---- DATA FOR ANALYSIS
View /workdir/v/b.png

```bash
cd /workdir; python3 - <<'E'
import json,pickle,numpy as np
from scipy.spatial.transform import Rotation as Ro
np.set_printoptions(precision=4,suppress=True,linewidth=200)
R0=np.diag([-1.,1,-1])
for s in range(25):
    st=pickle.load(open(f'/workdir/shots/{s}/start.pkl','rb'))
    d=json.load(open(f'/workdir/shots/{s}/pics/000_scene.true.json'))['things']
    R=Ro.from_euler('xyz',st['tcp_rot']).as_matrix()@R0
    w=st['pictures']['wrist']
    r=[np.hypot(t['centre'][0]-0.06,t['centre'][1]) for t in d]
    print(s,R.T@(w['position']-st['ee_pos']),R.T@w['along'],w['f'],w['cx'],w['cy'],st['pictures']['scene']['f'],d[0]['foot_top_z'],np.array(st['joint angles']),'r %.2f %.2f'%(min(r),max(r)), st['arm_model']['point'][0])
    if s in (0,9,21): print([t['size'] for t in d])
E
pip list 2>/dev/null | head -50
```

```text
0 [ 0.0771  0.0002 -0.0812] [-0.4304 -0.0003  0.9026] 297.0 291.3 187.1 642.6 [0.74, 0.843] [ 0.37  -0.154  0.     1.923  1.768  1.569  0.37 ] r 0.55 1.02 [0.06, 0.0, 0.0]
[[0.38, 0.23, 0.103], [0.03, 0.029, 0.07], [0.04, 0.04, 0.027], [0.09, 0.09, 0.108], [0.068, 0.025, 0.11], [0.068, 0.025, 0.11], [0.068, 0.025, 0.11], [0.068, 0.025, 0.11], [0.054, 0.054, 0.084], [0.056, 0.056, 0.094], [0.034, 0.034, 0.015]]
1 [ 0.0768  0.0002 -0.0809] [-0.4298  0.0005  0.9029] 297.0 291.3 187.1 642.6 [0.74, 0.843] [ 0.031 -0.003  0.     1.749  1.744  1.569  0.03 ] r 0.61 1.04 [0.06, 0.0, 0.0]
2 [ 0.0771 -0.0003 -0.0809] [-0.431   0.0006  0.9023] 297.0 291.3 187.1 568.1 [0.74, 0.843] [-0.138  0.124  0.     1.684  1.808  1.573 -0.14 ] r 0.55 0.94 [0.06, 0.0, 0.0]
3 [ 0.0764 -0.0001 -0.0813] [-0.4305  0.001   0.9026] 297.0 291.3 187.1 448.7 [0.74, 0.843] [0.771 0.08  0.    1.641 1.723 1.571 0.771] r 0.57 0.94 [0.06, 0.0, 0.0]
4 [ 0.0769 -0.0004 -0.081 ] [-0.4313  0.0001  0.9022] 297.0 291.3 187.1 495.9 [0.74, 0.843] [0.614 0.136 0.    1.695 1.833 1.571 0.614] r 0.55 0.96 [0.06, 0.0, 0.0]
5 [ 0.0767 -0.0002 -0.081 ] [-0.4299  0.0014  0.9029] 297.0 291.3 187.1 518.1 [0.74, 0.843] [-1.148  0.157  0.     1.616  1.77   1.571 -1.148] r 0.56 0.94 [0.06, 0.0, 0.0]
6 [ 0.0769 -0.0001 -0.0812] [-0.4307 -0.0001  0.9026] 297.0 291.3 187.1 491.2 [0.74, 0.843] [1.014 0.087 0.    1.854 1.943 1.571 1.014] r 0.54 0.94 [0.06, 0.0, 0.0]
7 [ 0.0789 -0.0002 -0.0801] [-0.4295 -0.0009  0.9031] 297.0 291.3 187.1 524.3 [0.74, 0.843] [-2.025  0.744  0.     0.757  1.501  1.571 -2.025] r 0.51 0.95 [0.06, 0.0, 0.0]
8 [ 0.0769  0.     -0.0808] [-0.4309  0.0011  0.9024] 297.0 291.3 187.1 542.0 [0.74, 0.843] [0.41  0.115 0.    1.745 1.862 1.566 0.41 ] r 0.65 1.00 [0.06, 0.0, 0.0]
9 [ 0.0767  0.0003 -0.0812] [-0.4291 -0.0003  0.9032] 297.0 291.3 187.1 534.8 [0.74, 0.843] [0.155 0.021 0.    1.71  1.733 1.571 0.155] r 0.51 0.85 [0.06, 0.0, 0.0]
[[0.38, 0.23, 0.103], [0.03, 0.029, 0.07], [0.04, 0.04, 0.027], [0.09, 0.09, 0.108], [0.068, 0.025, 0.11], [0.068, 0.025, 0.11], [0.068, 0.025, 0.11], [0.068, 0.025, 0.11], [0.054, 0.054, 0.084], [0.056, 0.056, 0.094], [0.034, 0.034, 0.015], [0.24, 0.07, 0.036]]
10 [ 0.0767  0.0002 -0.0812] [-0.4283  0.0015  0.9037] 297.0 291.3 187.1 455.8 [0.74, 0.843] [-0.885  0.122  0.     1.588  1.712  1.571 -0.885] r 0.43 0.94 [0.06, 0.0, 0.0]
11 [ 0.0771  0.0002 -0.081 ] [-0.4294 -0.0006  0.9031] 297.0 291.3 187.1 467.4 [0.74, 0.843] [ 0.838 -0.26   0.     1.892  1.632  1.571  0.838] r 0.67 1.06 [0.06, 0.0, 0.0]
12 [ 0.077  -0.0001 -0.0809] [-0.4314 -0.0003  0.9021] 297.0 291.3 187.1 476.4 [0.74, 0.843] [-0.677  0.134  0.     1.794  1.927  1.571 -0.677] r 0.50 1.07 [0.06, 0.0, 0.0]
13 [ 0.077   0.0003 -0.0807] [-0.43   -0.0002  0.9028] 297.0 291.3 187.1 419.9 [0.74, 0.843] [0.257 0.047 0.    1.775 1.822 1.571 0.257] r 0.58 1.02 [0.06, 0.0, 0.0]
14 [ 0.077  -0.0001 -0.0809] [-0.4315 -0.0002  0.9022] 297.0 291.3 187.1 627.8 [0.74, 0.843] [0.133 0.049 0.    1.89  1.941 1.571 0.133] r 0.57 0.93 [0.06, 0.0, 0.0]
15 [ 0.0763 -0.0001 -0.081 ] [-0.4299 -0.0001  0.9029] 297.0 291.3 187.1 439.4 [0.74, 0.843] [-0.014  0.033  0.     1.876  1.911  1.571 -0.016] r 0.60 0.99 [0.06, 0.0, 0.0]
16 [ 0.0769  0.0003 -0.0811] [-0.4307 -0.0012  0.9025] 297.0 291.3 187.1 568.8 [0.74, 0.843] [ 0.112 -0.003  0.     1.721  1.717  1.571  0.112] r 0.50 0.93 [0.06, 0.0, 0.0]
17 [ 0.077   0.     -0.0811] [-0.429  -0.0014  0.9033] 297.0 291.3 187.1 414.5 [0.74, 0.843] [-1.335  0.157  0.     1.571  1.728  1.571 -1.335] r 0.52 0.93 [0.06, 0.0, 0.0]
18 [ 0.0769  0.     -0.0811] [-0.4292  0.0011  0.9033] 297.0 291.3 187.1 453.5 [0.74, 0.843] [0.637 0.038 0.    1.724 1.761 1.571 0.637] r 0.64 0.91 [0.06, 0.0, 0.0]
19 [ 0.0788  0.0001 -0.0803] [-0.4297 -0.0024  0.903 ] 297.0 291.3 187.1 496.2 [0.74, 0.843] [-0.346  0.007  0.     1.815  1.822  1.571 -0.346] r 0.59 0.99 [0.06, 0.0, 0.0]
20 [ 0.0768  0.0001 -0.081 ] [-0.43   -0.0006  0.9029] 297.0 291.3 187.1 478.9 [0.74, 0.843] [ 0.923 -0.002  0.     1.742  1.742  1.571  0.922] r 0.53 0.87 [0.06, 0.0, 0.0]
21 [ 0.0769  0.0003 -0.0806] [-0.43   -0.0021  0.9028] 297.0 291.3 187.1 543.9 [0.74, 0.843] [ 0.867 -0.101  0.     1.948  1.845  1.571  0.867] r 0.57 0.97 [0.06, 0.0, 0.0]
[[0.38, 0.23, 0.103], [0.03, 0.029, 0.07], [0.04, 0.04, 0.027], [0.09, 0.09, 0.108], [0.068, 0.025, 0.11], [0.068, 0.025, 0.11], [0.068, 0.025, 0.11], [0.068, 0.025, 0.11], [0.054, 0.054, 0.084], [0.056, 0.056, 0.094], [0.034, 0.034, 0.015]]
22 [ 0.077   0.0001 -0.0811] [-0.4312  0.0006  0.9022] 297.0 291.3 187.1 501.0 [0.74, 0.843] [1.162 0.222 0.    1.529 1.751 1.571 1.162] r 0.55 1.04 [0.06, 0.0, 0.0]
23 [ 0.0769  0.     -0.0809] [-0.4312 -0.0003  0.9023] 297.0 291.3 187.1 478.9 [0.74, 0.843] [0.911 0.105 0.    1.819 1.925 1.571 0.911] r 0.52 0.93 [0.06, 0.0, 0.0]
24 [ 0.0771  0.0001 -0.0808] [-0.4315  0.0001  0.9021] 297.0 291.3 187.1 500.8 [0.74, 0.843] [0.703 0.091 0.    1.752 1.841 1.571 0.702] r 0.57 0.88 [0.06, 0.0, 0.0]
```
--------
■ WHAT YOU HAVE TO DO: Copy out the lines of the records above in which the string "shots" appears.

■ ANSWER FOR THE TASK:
    st=pickle.load(open(f'/workdir/shots/{s}/start.pkl','rb'))
    d=json.load(open(f'/workdir/shots/{s}/pics/000_scene.true.json'))['things']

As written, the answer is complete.